FCNs are identified from temporal correlations of neurophysiological events between spatially remote regions of the brain. Functional magnetic resonance imaging (fMRI) or functional near-infrared spectroscopy (fNIRS) can be used to measure fluctuations in regional brain blood flow and oxygenation.32 fMRI assesses changes in regional blood flow via changes in the blood oxygen level-dependent (BOLD) signal,95 while fNIRS relies on near-infrared light (650–950 nm) and the wavelength-dependent absorption characteristics of hemoglobin to measure regional changes in cortical oxygenation levels.96,97 Alternatively, as stated above, EEG can measure correlations in electrical cortical activity.33,34,35,36 FCNs are well documented in adult fMRI studies and are named according to their functional entities: motor function, visual processing, executive functioning, auditory processing, memory, and the default-mode network (DMN).98,99,100 fMRI studies have also highlighted the emergence of primary functional systems very early on in utero,101,102,103,104,105,106 in term-born and preterm infants40,41,42,43,44,45 as well as the development of some higher-order functional systems (e.g., the DMN) after birth.107 FCNs can be identified during task-based studies or during rest. FCNs identified during rest are referred to as resting-state networks (RSNs). Many infant fMRI studies use the term RSNs or resting-state functional connectivity (RSFC) to describe infant FC, given that infant fMRI can only be performed during sleep.

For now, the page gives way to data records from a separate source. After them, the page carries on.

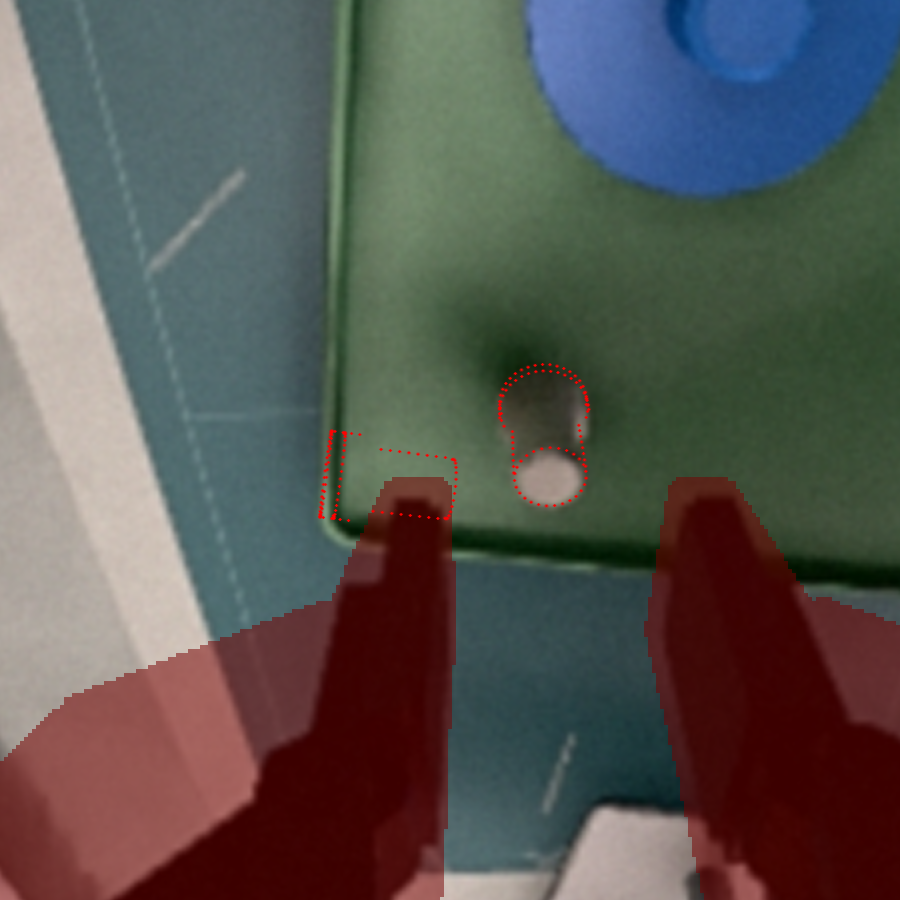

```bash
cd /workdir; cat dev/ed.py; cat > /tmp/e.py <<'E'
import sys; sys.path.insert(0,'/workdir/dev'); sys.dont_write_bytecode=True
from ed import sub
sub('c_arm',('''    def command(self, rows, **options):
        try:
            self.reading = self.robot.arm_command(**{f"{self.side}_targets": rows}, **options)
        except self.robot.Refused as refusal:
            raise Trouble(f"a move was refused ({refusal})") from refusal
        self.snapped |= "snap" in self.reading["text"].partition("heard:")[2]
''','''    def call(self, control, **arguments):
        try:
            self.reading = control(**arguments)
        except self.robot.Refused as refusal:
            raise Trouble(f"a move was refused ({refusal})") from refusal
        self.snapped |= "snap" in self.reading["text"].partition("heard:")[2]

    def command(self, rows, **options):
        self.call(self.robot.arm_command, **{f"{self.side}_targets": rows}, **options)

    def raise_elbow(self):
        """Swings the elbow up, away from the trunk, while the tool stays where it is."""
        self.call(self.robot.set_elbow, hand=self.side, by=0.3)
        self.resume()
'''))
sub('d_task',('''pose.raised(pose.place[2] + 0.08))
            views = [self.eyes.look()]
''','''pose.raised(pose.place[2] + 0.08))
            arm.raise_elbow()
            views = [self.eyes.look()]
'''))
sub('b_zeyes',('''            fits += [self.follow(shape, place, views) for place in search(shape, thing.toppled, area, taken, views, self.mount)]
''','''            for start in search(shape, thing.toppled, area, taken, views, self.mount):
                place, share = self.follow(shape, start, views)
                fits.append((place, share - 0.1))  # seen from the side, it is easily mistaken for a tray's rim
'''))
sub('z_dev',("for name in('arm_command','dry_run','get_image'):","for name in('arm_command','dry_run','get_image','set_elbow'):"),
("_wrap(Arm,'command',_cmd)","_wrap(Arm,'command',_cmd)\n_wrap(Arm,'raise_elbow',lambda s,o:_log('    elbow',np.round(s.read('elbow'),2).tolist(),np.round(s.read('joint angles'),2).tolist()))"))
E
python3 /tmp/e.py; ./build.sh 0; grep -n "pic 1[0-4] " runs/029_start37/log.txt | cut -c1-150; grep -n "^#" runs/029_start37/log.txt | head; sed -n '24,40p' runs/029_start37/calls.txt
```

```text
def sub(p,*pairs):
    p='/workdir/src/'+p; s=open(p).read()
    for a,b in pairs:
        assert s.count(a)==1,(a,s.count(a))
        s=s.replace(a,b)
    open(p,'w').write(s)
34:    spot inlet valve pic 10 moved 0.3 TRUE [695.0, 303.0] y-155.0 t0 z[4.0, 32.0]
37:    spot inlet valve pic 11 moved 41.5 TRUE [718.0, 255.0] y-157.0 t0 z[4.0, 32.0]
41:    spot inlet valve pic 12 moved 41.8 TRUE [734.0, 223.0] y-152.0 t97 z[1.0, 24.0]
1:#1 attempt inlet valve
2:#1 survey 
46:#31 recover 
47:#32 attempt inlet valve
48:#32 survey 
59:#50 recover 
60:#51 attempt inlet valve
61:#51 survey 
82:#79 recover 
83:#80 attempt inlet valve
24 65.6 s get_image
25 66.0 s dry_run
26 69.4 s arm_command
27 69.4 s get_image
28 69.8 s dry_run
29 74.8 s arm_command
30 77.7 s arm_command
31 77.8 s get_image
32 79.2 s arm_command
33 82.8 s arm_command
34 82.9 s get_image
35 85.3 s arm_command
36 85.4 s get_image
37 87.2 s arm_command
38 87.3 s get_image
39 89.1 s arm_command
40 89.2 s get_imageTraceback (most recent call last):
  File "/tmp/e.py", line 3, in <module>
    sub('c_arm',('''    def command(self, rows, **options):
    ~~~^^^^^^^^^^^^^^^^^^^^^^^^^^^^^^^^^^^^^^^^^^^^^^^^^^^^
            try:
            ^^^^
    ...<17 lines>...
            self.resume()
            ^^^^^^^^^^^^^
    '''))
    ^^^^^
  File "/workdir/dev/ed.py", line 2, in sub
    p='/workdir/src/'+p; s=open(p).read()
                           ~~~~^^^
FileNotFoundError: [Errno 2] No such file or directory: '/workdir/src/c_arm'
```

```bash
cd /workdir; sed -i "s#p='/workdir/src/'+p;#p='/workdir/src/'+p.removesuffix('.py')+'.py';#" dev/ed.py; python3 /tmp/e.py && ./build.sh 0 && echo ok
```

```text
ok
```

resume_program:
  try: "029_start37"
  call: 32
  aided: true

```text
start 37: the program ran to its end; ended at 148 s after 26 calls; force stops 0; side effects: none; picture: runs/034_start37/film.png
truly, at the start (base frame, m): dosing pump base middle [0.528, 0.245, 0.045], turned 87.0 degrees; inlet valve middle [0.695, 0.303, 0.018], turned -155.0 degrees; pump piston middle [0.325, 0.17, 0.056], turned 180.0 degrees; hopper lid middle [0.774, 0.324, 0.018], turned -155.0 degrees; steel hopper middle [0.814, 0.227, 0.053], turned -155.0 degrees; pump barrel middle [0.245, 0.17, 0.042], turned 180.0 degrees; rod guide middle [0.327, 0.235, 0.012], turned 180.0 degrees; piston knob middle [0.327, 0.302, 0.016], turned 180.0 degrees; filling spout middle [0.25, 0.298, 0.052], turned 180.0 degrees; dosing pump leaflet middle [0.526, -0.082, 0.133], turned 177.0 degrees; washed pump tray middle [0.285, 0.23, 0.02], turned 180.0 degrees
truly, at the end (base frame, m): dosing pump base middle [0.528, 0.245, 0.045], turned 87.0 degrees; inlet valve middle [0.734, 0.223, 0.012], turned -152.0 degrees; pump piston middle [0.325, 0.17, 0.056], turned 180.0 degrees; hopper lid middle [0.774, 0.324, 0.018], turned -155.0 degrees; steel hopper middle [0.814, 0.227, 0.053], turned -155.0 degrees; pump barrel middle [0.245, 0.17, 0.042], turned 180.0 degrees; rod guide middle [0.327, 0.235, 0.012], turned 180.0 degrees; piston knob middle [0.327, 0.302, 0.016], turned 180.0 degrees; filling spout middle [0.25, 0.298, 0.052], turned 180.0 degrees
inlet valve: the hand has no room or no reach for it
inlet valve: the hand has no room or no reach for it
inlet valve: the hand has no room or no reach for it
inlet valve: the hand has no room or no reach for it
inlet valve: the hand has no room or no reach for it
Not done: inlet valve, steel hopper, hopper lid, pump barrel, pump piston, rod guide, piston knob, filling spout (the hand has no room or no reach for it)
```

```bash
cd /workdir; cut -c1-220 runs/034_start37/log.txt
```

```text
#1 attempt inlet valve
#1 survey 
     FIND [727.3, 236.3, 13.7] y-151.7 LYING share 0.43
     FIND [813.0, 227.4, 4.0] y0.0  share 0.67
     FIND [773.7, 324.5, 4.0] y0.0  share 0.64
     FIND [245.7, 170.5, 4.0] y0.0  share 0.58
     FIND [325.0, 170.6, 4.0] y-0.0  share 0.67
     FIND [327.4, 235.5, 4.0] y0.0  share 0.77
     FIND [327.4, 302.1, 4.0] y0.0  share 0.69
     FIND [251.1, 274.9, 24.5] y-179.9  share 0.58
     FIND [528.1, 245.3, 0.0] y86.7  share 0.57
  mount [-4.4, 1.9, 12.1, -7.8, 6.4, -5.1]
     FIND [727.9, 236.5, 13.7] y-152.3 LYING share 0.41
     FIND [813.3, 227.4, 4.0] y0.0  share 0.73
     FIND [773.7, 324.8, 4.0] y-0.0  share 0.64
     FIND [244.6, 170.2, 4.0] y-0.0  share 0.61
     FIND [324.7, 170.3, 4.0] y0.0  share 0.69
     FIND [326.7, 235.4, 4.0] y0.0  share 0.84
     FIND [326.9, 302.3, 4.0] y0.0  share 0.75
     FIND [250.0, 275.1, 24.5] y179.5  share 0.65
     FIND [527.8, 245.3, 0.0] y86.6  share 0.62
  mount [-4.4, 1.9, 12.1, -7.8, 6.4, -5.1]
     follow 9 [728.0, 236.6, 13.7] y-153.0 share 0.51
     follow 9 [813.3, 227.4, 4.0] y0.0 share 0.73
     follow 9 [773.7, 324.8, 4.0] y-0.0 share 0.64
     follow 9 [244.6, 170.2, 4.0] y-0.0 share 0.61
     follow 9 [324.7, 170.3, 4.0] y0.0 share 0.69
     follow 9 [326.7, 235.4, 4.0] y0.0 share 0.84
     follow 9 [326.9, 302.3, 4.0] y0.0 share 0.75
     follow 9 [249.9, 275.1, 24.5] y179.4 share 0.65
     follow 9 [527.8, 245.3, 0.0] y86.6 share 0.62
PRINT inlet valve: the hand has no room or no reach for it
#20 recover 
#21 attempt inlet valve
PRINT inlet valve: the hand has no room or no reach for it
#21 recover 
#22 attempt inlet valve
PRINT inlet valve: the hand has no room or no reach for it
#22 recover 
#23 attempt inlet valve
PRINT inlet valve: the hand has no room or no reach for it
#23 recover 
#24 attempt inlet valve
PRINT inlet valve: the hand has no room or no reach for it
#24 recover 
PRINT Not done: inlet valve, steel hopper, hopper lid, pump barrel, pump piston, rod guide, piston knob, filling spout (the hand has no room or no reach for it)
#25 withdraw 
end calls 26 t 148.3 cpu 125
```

Analyzing and interpreting FCNs

At the most basic level, FCNs are obtained by computing statistical relationships between all pairs of time-series signals (Fig. 3). The resulting FC matrices are then analyzed using a variety of higher-level statistical techniques to summarize network information. One recently popular approach to compress various aspects of network structure is graph theoretical measures,31,108,109 as previously applied to neuroimaging/EEG studies involving infants.50,108,110,111,112 However, it is often difficult to interpret their results physiologically,113,114 particularly given the maturational changes in physiology and anatomy in the newborn.115 Other network metrics have been recently introduced,116,117,118 and have been shown to provide novel insight into human infant studies.33 Importantly, these network metrics make network neuroscience clinically useful as they allow comparison to brain structures, physiological states, or clinical information.

Fig. 3: Identifying, analyzing, and interpreting FCNs.
figure 3

The choice of modality determines whether a hemodynamic or an electrical response will be recovered. From recordings, functional connectivity matrices are computed from statistical relationships between each possible pairwise combination of signals. Network analysis can then be performed to describe statistical relationships between brain areas in terms of networks.33,108,116 Graph theoretical modeling is shown here as an example. In this method, each brain region/cortical area is considered a node, and the relationship between regions (i.e., EEG phase coherence) is considered an edge.108 More highly weighted edges represent stronger functional connections. All nodes and edges in the brain together form a topological network that can be characterized in terms of local and global attributes.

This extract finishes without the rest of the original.